Title: learning how to communicate effectively
Post by: Elli64 on October 10, 2017, 10:44:45 AM
I'm the mum to a 28 year old who has been recently diagnosed with emotionally unstable BPD. Little professional help seems to be available locally and I struggle with constantly 'walking on eggshells'.  I need some help with setting boundaries and taking back some control of my life.  I love my son dearly, but am tired of the seemingly endless 'battles' over things that I just don't understand. I want to help him and am struggling with his perception of me as 'good mum' 'bad mum'.  He can be very critical and idealistic (which I know are part of the condition) and manipulative. He doesn't work and I support him financially (working 2 or even 3 jobs).  The latest issues are around 'our' financial situation and his perception that I should be able to save 'X' per month. I feel a lot of pressure to provide and like many people am noticing that bills etc are continually going up. When we discuss the issue he won't listen to reality and says I've always got an excuse.  I should probably say here that I am a single parent - dad passed away 14 years ago.  he was an alcoholic and I now think that he too was BPD (very controlling and possessive). I'm based in the UK but any help from fellow forum members would be very much appreciated


Title: Re: learning how to communicate effectively
Post by: Feeling Better on October 12, 2017, 11:01:48 AM
Hi Elli64

Welcome, you should be able to find lots of help and resources here, I know how emotionally draining it can be trying to do the best by our borderline offspring, never getting it right whatever we do. It can be so frustrating. It's good to read that you recognise the importance of setting boundaries and help for doing that can be found in Tools on the right.
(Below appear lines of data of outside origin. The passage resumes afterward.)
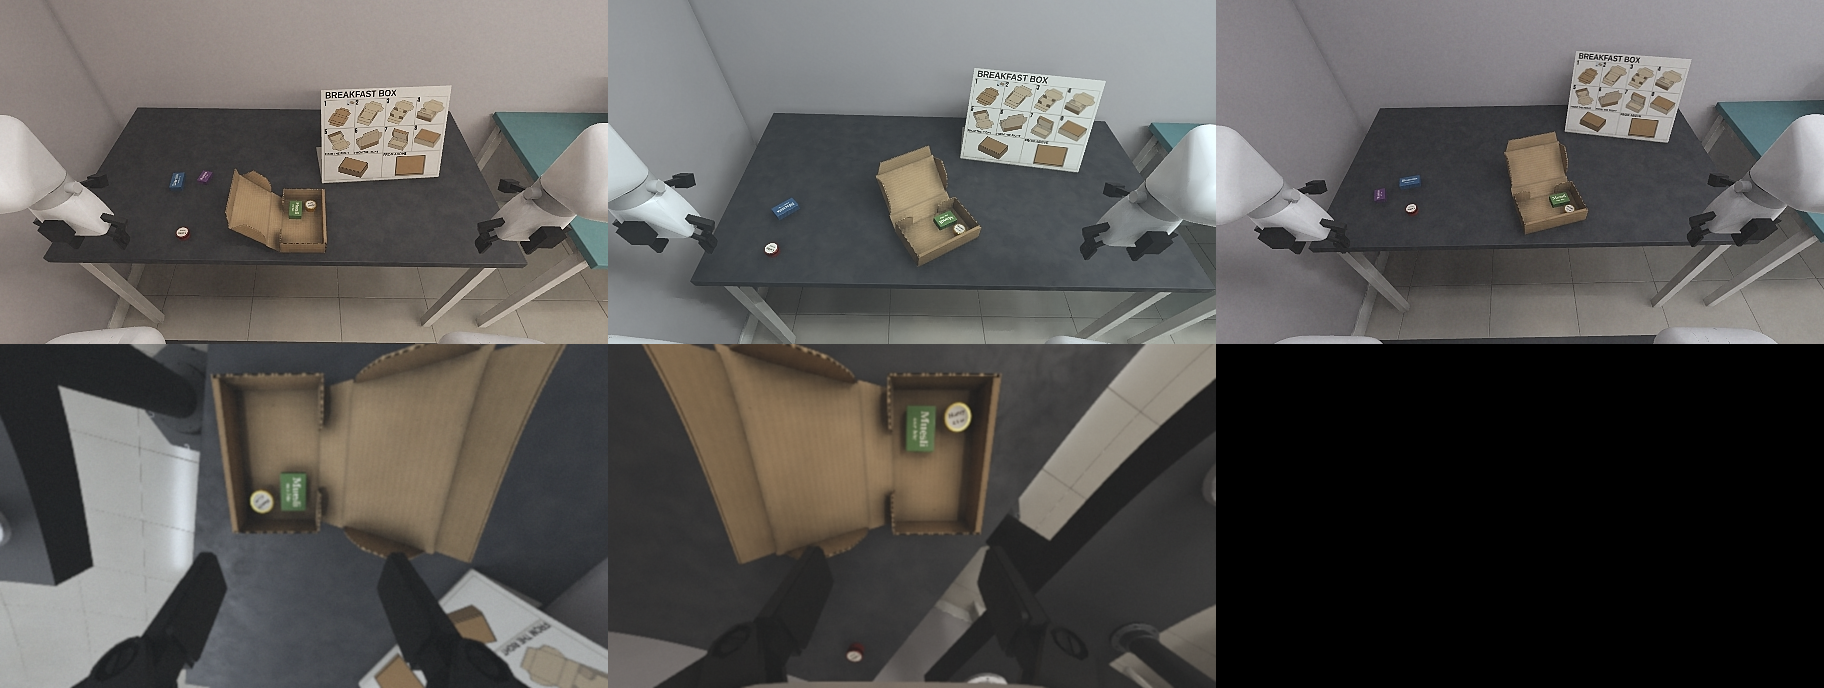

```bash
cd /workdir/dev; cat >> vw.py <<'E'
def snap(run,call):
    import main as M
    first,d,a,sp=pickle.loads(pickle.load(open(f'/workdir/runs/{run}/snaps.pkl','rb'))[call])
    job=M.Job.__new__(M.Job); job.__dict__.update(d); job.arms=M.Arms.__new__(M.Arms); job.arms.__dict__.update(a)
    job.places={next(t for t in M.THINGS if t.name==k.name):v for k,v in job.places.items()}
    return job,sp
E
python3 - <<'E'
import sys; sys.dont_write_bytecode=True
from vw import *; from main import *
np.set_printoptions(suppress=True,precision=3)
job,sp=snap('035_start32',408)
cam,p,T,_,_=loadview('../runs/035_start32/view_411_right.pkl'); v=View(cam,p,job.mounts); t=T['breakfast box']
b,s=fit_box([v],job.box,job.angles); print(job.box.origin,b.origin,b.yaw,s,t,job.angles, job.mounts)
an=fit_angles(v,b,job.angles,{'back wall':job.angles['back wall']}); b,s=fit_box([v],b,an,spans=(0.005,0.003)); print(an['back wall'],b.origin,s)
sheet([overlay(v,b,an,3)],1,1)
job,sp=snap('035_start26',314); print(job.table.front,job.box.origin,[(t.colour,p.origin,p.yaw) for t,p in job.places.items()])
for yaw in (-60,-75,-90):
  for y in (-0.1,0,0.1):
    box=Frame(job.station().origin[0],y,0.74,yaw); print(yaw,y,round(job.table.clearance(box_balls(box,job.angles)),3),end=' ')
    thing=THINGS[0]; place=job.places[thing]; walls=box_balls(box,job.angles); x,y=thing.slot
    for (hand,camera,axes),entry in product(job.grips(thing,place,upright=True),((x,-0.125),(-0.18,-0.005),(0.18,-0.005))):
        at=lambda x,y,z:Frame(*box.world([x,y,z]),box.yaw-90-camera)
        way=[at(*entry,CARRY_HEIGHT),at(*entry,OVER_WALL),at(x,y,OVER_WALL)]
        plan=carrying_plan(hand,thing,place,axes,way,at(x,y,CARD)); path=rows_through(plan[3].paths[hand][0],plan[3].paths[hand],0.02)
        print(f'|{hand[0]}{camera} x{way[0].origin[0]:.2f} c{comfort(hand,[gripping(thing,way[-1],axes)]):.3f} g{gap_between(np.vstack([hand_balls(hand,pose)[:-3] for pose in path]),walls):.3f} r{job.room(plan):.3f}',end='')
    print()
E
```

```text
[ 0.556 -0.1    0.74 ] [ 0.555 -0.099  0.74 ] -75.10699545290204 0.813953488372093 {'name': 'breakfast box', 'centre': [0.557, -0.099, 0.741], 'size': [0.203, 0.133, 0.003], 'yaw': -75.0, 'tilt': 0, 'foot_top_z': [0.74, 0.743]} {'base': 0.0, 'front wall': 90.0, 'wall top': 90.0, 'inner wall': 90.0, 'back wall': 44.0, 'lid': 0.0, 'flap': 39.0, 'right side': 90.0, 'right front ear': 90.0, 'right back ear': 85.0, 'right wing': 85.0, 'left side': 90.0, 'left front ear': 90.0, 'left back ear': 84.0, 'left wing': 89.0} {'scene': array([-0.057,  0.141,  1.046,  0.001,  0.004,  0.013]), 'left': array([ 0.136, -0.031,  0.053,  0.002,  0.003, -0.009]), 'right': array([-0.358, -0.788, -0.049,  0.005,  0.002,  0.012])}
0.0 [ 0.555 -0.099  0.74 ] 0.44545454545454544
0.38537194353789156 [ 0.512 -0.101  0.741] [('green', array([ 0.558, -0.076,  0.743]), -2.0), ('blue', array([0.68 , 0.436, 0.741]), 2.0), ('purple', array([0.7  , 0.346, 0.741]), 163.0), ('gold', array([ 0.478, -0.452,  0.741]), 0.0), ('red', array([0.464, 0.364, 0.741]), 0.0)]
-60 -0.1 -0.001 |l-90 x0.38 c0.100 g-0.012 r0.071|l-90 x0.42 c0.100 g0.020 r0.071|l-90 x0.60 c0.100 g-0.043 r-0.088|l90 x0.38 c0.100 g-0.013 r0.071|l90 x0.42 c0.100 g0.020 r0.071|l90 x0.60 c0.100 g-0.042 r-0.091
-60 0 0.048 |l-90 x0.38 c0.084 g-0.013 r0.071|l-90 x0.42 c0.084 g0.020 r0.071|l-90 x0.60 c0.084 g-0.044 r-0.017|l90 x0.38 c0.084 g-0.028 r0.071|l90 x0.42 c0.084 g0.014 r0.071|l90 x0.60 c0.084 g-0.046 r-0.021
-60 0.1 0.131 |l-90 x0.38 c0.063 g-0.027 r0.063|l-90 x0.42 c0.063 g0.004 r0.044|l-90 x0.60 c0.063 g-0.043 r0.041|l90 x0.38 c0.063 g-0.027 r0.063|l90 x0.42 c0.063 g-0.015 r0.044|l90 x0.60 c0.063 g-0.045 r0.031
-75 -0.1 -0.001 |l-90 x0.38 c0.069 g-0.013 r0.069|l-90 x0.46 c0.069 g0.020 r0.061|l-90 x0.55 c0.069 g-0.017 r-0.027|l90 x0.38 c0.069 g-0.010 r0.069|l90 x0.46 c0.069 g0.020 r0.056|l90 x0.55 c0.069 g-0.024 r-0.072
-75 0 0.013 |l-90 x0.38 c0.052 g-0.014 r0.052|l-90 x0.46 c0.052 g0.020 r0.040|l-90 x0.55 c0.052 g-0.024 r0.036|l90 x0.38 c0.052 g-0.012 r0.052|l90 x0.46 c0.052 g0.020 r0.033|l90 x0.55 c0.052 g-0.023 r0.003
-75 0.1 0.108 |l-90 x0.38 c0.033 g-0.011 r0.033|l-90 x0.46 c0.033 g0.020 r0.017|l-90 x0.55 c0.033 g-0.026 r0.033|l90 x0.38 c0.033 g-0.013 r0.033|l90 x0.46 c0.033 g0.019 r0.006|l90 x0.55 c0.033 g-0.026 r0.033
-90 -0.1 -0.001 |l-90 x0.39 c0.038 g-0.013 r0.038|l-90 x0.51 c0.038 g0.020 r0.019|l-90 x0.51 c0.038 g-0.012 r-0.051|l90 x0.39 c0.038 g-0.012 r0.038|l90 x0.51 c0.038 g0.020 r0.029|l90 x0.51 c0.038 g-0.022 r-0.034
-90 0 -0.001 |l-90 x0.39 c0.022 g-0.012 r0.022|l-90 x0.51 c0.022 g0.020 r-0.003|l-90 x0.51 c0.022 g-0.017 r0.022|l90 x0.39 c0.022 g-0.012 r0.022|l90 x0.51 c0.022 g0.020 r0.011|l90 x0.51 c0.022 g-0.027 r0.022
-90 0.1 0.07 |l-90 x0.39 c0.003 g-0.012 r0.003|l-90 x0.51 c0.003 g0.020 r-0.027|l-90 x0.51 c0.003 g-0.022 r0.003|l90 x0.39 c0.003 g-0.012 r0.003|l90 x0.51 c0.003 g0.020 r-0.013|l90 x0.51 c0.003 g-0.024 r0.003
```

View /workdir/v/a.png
You say that your son doesn't work and you support him financially by doing 2 or 3 jobs. Wow! What number of hours do you actually work?

Does your son claim benefits, and if so, does he contribute towards the finances?

How likely is it that your son could go out to work?

It seems to me that you are doing all you can but if as you say, you are putting yourself under pressure, you need to step back and take care of your needs as well as your son's. Your health is important too.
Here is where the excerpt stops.